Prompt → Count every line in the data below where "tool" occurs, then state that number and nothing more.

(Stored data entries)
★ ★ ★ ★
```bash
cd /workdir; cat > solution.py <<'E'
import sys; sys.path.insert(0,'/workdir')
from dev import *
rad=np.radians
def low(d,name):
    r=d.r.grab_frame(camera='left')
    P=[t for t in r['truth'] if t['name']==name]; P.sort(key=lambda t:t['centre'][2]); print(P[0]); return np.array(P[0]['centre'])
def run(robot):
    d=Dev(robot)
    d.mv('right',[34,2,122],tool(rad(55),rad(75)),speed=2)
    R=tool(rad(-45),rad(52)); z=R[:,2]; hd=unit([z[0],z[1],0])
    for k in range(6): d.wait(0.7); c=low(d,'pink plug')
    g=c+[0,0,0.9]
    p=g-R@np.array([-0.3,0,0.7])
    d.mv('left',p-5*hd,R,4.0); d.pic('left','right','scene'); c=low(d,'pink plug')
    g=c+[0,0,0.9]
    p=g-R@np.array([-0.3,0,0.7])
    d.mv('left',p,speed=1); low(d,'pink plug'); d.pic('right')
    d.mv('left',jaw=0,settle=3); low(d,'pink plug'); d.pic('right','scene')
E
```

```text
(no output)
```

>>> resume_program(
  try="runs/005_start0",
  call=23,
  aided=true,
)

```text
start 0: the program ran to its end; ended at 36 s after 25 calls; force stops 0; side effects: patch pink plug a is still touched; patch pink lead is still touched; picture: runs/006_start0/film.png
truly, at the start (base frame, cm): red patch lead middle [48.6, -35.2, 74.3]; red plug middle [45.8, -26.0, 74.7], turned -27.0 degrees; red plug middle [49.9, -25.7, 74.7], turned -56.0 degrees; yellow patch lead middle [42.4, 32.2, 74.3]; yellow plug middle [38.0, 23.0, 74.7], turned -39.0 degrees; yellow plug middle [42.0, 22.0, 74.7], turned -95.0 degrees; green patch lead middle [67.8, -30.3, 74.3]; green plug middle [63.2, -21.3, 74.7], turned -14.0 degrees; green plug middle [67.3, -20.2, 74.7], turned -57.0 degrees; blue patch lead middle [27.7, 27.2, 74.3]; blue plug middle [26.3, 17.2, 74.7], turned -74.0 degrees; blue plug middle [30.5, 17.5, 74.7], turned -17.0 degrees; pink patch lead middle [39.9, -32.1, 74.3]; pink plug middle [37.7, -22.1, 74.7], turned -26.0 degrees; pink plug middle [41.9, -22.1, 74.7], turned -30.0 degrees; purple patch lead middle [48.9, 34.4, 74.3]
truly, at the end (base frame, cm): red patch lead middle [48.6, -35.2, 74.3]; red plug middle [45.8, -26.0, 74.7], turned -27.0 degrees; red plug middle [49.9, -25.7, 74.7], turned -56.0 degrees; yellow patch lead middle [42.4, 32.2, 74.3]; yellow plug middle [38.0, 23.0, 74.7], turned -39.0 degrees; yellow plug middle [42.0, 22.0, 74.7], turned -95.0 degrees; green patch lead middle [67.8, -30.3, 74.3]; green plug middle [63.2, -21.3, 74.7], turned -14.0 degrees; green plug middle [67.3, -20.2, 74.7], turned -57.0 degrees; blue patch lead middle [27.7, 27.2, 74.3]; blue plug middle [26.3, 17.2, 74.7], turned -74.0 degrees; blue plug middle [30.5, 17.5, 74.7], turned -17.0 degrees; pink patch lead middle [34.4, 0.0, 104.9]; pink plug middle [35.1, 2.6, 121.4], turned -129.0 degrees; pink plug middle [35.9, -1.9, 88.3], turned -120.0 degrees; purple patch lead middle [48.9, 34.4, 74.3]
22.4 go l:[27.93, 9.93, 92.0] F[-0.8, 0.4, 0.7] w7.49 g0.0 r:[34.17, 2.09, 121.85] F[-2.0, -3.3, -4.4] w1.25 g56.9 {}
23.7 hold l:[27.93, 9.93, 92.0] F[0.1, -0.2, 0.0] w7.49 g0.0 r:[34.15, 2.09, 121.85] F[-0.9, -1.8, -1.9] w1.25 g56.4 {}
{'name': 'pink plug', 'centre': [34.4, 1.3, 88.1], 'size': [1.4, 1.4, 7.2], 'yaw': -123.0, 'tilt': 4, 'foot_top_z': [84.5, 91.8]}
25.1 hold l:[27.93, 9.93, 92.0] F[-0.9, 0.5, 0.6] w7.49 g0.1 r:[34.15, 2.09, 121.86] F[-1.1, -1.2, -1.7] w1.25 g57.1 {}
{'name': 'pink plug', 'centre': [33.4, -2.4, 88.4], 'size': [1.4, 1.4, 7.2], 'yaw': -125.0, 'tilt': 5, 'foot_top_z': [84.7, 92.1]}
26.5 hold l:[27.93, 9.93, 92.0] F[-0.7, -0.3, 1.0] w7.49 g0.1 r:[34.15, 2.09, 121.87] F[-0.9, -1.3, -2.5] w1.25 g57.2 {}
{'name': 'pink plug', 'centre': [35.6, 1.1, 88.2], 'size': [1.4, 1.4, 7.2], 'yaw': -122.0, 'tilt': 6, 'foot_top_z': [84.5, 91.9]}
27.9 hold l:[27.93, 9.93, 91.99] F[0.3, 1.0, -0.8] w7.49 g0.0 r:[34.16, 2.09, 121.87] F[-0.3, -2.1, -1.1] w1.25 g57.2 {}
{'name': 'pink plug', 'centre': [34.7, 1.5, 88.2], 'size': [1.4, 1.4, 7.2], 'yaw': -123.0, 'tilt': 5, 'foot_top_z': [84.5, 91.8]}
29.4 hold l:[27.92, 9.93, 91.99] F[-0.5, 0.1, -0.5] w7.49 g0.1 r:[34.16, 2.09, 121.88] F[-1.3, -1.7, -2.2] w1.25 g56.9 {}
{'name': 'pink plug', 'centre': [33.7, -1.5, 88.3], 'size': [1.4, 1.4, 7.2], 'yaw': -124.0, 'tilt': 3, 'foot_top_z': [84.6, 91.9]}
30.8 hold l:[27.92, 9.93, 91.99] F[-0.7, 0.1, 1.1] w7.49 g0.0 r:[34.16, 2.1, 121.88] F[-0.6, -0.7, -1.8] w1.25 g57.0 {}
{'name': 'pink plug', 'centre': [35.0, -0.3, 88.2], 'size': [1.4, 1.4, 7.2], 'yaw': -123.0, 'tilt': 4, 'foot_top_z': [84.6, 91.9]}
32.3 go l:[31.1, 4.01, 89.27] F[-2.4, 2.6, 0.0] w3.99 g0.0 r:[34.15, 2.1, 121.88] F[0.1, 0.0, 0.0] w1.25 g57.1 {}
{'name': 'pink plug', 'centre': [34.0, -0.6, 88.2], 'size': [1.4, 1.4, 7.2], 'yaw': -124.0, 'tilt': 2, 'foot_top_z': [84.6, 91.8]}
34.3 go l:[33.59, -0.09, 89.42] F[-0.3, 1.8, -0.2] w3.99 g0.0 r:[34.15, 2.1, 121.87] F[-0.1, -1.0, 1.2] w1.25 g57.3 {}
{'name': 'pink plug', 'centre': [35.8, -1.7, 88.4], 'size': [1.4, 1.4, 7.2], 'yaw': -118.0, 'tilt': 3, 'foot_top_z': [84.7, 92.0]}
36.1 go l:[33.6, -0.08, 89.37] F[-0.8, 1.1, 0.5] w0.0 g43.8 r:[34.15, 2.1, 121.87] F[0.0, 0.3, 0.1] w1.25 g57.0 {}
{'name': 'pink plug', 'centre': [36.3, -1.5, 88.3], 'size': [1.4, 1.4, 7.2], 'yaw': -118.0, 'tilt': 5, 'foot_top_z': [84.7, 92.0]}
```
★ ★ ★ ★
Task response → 2